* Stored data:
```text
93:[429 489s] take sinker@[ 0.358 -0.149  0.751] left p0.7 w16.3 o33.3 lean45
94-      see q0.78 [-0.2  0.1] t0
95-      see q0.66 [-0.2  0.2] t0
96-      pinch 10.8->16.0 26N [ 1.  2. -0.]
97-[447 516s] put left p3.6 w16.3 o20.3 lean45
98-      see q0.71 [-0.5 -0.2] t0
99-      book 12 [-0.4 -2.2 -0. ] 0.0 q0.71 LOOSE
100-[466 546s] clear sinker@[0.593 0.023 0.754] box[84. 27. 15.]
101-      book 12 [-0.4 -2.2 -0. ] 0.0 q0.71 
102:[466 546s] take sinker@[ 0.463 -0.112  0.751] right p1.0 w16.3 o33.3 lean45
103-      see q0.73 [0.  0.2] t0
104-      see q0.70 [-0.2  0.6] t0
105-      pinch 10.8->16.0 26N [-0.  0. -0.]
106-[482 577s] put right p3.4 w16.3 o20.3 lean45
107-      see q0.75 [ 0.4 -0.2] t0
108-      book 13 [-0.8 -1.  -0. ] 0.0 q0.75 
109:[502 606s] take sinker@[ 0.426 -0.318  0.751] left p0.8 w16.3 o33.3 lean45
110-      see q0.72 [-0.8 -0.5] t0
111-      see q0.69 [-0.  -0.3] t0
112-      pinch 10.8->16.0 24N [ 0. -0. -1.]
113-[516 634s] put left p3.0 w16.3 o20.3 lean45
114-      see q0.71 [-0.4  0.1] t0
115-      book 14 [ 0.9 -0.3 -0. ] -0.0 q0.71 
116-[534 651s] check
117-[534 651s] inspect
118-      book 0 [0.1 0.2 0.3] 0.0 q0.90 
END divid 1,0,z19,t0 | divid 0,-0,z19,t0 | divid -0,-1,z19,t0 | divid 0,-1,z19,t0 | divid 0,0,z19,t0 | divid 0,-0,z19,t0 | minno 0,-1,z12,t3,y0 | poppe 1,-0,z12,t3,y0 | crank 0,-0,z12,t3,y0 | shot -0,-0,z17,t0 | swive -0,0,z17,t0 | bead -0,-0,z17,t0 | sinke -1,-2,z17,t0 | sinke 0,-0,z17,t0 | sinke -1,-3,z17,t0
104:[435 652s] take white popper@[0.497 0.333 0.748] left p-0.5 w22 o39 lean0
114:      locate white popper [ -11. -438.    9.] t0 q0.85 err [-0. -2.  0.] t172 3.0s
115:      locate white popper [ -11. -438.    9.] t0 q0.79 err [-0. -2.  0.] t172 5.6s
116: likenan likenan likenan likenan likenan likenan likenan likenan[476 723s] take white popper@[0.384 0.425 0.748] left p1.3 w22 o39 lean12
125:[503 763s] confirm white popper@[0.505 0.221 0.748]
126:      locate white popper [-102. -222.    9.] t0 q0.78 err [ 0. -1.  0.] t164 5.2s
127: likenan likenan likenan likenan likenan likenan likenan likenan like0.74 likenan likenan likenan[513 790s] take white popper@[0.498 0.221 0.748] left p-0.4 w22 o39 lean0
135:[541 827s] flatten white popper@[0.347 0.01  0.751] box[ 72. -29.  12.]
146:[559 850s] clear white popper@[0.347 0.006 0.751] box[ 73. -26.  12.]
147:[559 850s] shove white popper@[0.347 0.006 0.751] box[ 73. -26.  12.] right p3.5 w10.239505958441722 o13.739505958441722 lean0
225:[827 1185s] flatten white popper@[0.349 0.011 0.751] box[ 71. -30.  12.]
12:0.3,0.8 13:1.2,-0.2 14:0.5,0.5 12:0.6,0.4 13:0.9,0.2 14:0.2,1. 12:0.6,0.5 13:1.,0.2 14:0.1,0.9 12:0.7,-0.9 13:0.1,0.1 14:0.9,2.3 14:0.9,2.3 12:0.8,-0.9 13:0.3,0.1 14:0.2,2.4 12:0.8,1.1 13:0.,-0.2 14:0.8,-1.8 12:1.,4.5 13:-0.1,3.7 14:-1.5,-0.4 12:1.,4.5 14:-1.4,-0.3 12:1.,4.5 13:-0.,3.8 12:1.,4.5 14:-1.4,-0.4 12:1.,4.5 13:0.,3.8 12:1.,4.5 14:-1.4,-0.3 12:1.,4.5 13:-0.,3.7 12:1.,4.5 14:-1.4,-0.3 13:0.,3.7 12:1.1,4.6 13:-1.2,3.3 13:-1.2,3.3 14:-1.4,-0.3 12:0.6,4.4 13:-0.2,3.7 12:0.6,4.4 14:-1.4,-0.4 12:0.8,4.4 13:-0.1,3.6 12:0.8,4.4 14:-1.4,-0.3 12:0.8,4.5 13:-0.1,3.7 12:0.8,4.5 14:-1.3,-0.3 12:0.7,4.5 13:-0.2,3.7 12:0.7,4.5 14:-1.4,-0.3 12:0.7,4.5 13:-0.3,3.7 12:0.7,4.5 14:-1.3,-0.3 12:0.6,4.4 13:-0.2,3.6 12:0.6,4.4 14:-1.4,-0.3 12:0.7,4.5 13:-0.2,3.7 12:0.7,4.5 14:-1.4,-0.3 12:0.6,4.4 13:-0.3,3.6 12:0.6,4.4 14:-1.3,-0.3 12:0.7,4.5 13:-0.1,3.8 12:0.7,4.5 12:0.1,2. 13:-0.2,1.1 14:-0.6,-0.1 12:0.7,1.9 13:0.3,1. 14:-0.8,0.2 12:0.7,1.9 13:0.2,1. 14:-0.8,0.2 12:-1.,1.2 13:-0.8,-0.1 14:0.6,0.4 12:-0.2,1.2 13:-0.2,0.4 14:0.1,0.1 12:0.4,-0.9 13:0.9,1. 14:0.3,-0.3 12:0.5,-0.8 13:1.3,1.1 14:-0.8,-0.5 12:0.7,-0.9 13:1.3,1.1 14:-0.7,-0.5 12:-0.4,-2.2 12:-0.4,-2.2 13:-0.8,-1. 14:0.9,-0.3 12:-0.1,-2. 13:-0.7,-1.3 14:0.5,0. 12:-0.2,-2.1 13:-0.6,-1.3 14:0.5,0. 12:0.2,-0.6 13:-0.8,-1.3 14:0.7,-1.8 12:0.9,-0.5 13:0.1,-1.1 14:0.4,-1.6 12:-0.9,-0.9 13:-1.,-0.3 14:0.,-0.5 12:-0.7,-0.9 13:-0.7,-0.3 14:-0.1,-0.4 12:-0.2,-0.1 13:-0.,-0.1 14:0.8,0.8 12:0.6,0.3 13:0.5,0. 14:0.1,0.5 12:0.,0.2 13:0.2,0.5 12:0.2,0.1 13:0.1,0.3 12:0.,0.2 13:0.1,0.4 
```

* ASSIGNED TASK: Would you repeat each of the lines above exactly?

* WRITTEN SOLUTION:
```text
93:[429 489s] take sinker@[ 0.358 -0.149  0.751] left p0.7 w16.3 o33.3 lean45
94-      see q0.78 [-0.2  0.1] t0
95-      see q0.66 [-0.2  0.2] t0
96-      pinch 10.8->16.0 26N [ 1.  2. -0.]
97-[447 516s] put left p3.6 w16.3 o20.3 lean45
98-      see q0.71 [-0.5 -0.2] t0
99-      book 12 [-0.4 -2.2 -0. ] 0.0 q0.71 LOOSE
100-[466 546s] clear sinker@[0.593 0.023 0.754] box[84. 27. 15.]
101-      book 12 [-0.4 -2.2 -0. ] 0.0 q0.71 
102:[466 546s] take sinker@[ 0.463 -0.112  0.751] right p1.0 w16.3 o33.3 lean45
103-      see q0.73 [0.  0.2] t0
104-      see q0.70 [-0.2  0.6] t0
105-      pinch 10.8->16.0 26N [-0.  0. -0.]
106-[482 577s] put right p3.4 w16.3 o20.3 lean45
107-      see q0.75 [ 0.4 -0.2] t0
108-      book 13 [-0.8 -1.  -0. ] 0.0 q0.75 
109:[502 606s] take sinker@[ 0.426 -0.318  0.751] left p0.8 w16.3 o33.3 lean45
110-      see q0.72 [-0.8 -0.5] t0
111-      see q0.69 [-0.  -0.3] t0
112-      pinch 10.8->16.0 24N [ 0. -0. -1.]
113-[516 634s] put left p3.0 w16.3 o20.3 lean45
114-      see q0.71 [-0.4  0.1] t0
115-      book 14 [ 0.9 -0.3 -0. ] -0.0 q0.71 
116-[534 651s] check
117-[534 651s] inspect
118-      book 0 [0.1 0.2 0.3] 0.0 q0.90 
END divid 1,0,z19,t0 | divid 0,-0,z19,t0 | divid -0,-1,z19,t0 | divid 0,-1,z19,t0 | divid 0,0,z19,t0 | divid 0,-0,z19,t0 | minno 0,-1,z12,t3,y0 | poppe 1,-0,z12,t3,y0 | crank 0,-0,z12,t3,y0 | shot -0,-0,z17,t0 | swive -0,0,z17,t0 | bead -0,-0,z17,t0 | sinke -1,-2,z17,t0 | sinke 0,-0,z17,t0 | sinke -1,-3,z17,t0
104:[435 652s] take white popper@[0.497 0.333 0.748] left p-0.5 w22 o39 lean0
114:      locate white popper [ -11. -438.    9.] t0 q0.85 err [-0. -2.  0.] t172 3.0s
115:      locate white popper [ -11. -438.    9.] t0 q0.79 err [-0. -2.  0.] t172 5.6s
116: likenan likenan likenan likenan likenan likenan likenan likenan[476 723s] take white popper@[0.384 0.425 0.748] left p1.3 w22 o39 lean12
125:[503 763s] confirm white popper@[0.505 0.221 0.748]
126:      locate white popper [-102. -222.    9.] t0 q0.78 err [ 0. -1.  0.] t164 5.2s
127: likenan likenan likenan likenan likenan likenan likenan likenan like0.74 likenan likenan likenan[513 790s] take white popper@[0.498 0.221 0.748] left p-0.4 w22 o39 lean0
135:[541 827s] flatten white popper@[0.347 0.01  0.751] box[ 72. -29.  12.]
146:[559 850s] clear white popper@[0.347 0.006 0.751] box[ 73. -26.  12.]
147:[559 850s] shove white popper@[0.347 0.006 0.751] box[ 73. -26.  12.] right p3.5 w10.239505958441722 o13.739505958441722 lean0
225:[827 1185s] flatten white popper@[0.349 0.011 0.751] box[ 71. -30.  12.]
12:0.3,0.8 13:1.2,-0.2 14:0.5,0.5 12:0.6,0.4 13:0.9,0.2 14:0.2,1. 12:0.6,0.5 13:1.,0.2 14:0.1,0.9 12:0.7,-0.9 13:0.1,0.1 14:0.9,2.3 14:0.9,2.3 12:0.8,-0.9 13:0.3,0.1 14:0.2,2.4 12:0.8,1.1 13:0.,-0.2 14:0.8,-1.8 12:1.,4.5 13:-0.1,3.7 14:-1.5,-0.4 12:1.,4.5 14:-1.4,-0.3 12:1.,4.5 13:-0.,3.8 12:1.,4.5 14:-1.4,-0.4 12:1.,4.5 13:0.,3.8 12:1.,4.5 14:-1.4,-0.3 12:1.,4.5 13:-0.,3.7 12:1.,4.5 14:-1.4,-0.3 13:0.,3.7 12:1.1,4.6 13:-1.2,3.3 13:-1.2,3.3 14:-1.4,-0.3 12:0.6,4.4 13:-0.2,3.7 12:0.6,4.4 14:-1.4,-0.4 12:0.8,4.4 13:-0.1,3.6 12:0.8,4.4 14:-1.4,-0.3 12:0.8,4.5 13:-0.1,3.7 12:0.8,4.5 14:-1.3,-0.3 12:0.7,4.5 13:-0.2,3.7 12:0.7,4.5 14:-1.4,-0.3 12:0.7,4.5 13:-0.3,3.7 12:0.7,4.5 14:-1.3,-0.3 12:0.6,4.4 13:-0.2,3.6 12:0.6,4.4 14:-1.4,-0.3 12:0.7,4.5 13:-0.2,3.7 12:0.7,4.5 14:-1.4,-0.3 12:0.6,4.4 13:-0.3,3.6 12:0.6,4.4 14:-1.3,-0.3 12:0.7,4.5 13:-0.1,3.8 12:0.7,4.5 12:0.1,2. 13:-0.2,1.1 14:-0.6,-0.1 12:0.7,1.9 13:0.3,1. 14:-0.8,0.2 12:0.7,1.9 13:0.2,1. 14:-0.8,0.2 12:-1.,1.2 13:-0.8,-0.1 14:0.6,0.4 12:-0.2,1.2 13:-0.2,0.4 14:0.1,0.1 12:0.4,-0.9 13:0.9,1. 14:0.3,-0.3 12:0.5,-0.8 13:1.3,1.1 14:-0.8,-0.5 12:0.7,-0.9 13:1.3,1.1 14:-0.7,-0.5 12:-0.4,-2.2 12:-0.4,-2.2 13:-0.8,-1. 14:0.9,-0.3 12:-0.1,-2. 13:-0.7,-1.3 14:0.5,0. 12:-0.2,-2.1 13:-0.6,-1.3 14:0.5,0. 12:0.2,-0.6 13:-0.8,-1.3 14:0.7,-1.8 12:0.9,-0.5 13:0.1,-1.1 14:0.4,-1.6 12:-0.9,-0.9 13:-1.,-0.3 14:0.,-0.5 12:-0.7,-0.9 13:-0.7,-0.3 14:-0.1,-0.4 12:-0.2,-0.1 13:-0.,-0.1 14:0.8,0.8 12:0.6,0.3 13:0.5,0. 14:0.1,0.5 12:0.,0.2 13:0.2,0.5 12:0.2,0.1 13:0.1,0.3 12:0.,0.2 13:0.1,0.4 
```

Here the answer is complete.